Playing hurt often hurts the team; it’s a puzzling but fervently held belief in sports that as long as the name on the jersey stays the same, so does the quality of play. And I want to know what Roark thinks of all this, after spending 18 hours listening to outrage that he, a pretty good MLB pitcher, was possibly starting a do-or-die game, instead of a hacking and wheezing Strasburg.
Nevertheless, it’s enticing for people who work in sports to demand that athletes play hurt and play sick. Not only does it reinforce the macho physicality of the athlete, but in order to criticize Strasburg for not pitching, you have to believe that baseball is much more important than it is. Strasburg didn’t go to war or rescue a child from a burning building today—baseball is a game. Actually, it’s not even a game, it’s a job.
But like so many of the ugliest parts of sports dialogue, what’s fine in the pros gets troubling when it gets translated into youth sports, or outside the sports world altogether.

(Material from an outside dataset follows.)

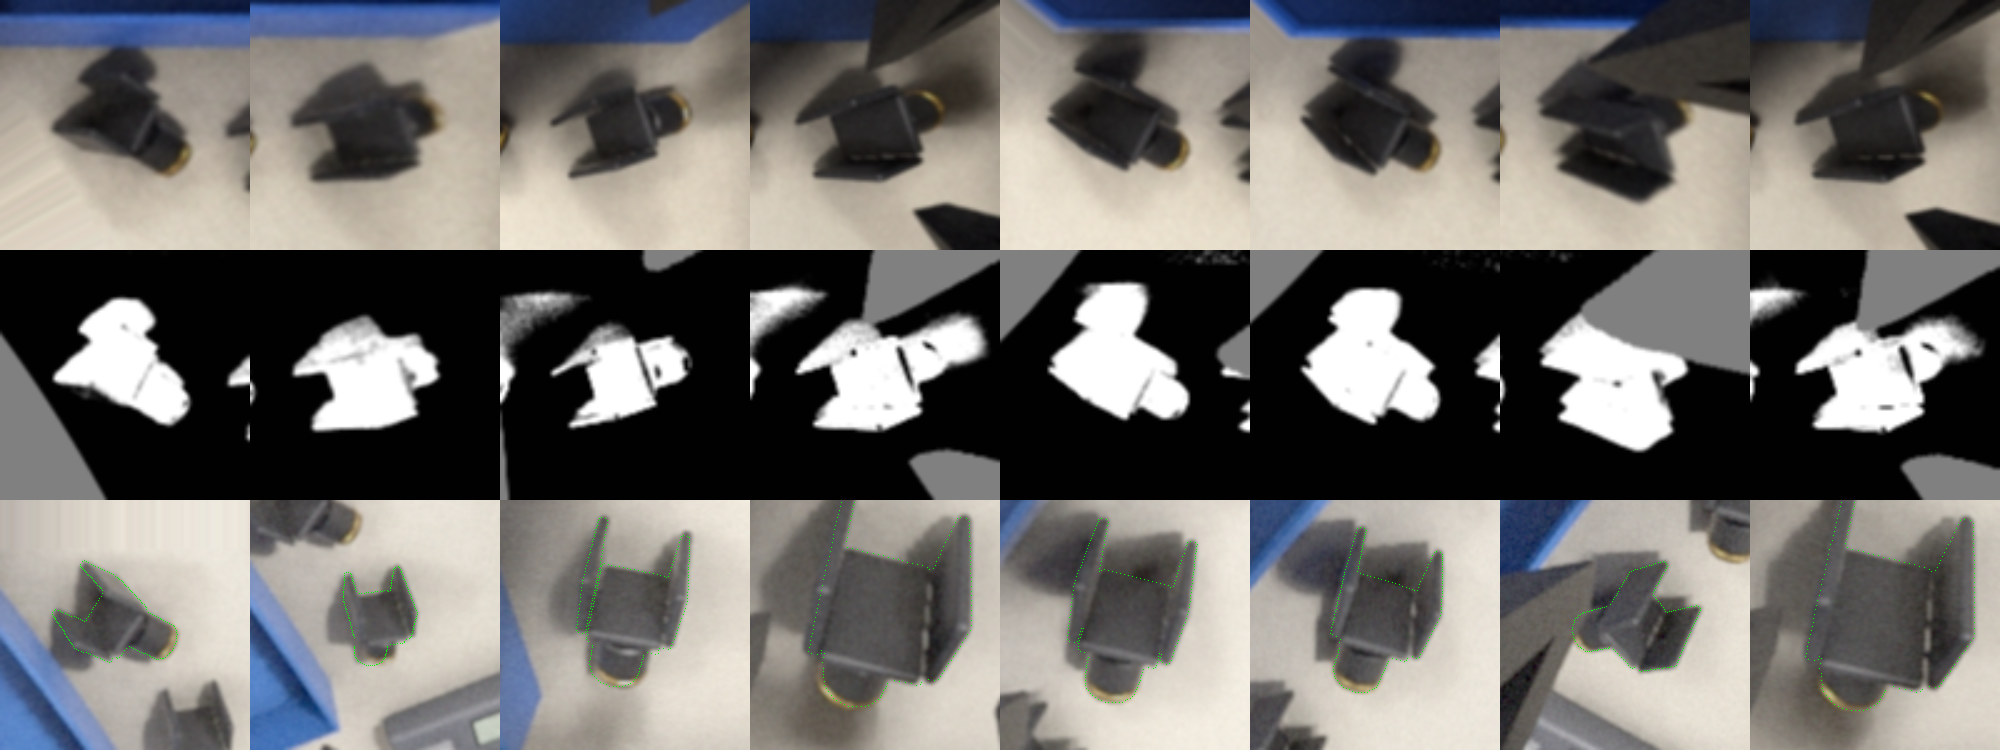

The language used to deride Strasburg before Game 4 is also used to stop people from voicing serious concerns about their work conditions, living conditions, or the state of personal relationships. It’s part of a values system that thinks being too sick to pitch is the worst thing a teammate can do, and it is informed by the idea that suffering is redemptive, and that it’s something to be overcome rather than avoided if possible. Not to get all “but what about the kids” here, but how many young boys will see this discussion and infer that suffering silently is part of manhood, then be too ashamed to seek help when faced with difficult but soluble physical, social, or—most dangerously—mental health issues?
It turns out, much to the Cubs’ dismay, that Strasburg wasn’t that sick after all. I wish I could say the same for a culture that accepts people talking about him the way they did.